It may be popular for the current administration in Washington D.C. to blame the previous one. The previous administration does have a lot to answer for, and the article points it out. However, the current administration also has a lot to answer for, and they are continuing a pattern of inertia, negligence, and just plain incompetence that could lead to other catastrophes.
Here are some choice lines:
- "Like the attacks by Al Qaeda, the disaster in the Gulf was preceded by ample warnings – yet the administration had ignored them. Instead of cracking down on MMS, as he had vowed to do even before taking office, Obama left in place many of the top officials who oversaw the agency's culture of corruption. He permitted it to rubber-stamp dangerous drilling operations by BP – a firm with the worst safety record of any oil company – with virtually no environmental safeguards, using industry-friendly regulations drafted during the Bush years."
- "It's tempting to believe that the Gulf spill, like so many disasters inherited by Obama, was the fault of the Texas oilman who preceded him in office.

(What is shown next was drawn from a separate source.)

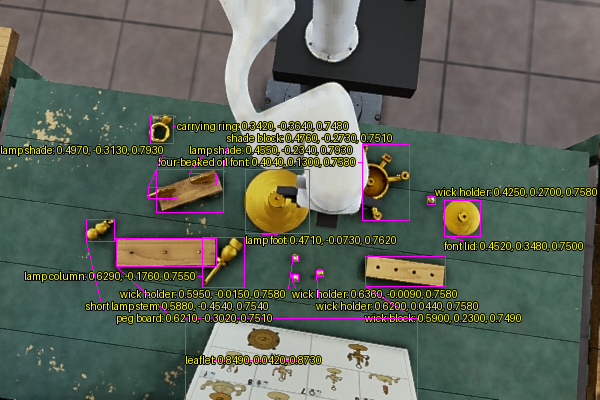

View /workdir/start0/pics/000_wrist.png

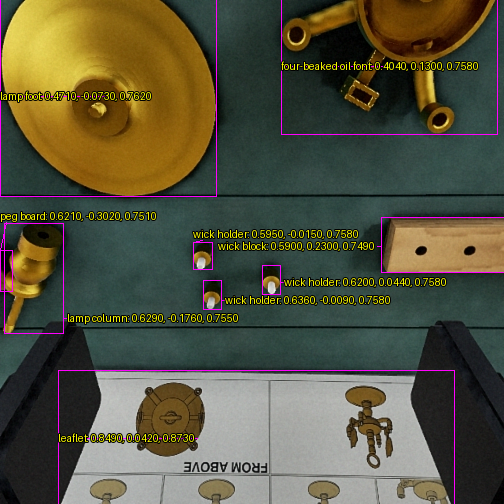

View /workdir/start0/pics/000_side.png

But, though George W. Bush paved the way for the catastrophe, it was Obama who gave BP the green light to drill."
- "In reality, MMS had little way to assess the risk to wildlife, since a new policy instituted under Bush scrapped environmental analysis and fast-tracked permits. Declaring that oil companies themselves were "in the best position to determine the environmental effects" of drilling, the new rules pre-qualified deep-sea drillers to receive a "categorical exclusion" – an exemption from environmental review that was originally intended to prevent minor projects, like outhouses on hiking trails, from being tied up in red tape." Talk about putting the fox in charge of the hen house.
And therein lies the real problem.The politicians will do their best to do damage control so they can go on with business as usual. BP may have lost some reputation and money, but as long as agencies like MMS remain an incompetent clusterfuck mostly in bed with corporations it is supposed to regulate, BP and others will move on as well with their corner cutting and other criminal behavior. Then again, I leave my two readers with the question I posed when I began writing: why am I reading this in a "music" magazine? Clearly the news media is failing miserably in its job to investigate, demand answers, educate the public, and hold the powers that be accountable.
A hat tip to Radical Vixen. (Warning: some content in RV can be little risque for some readers).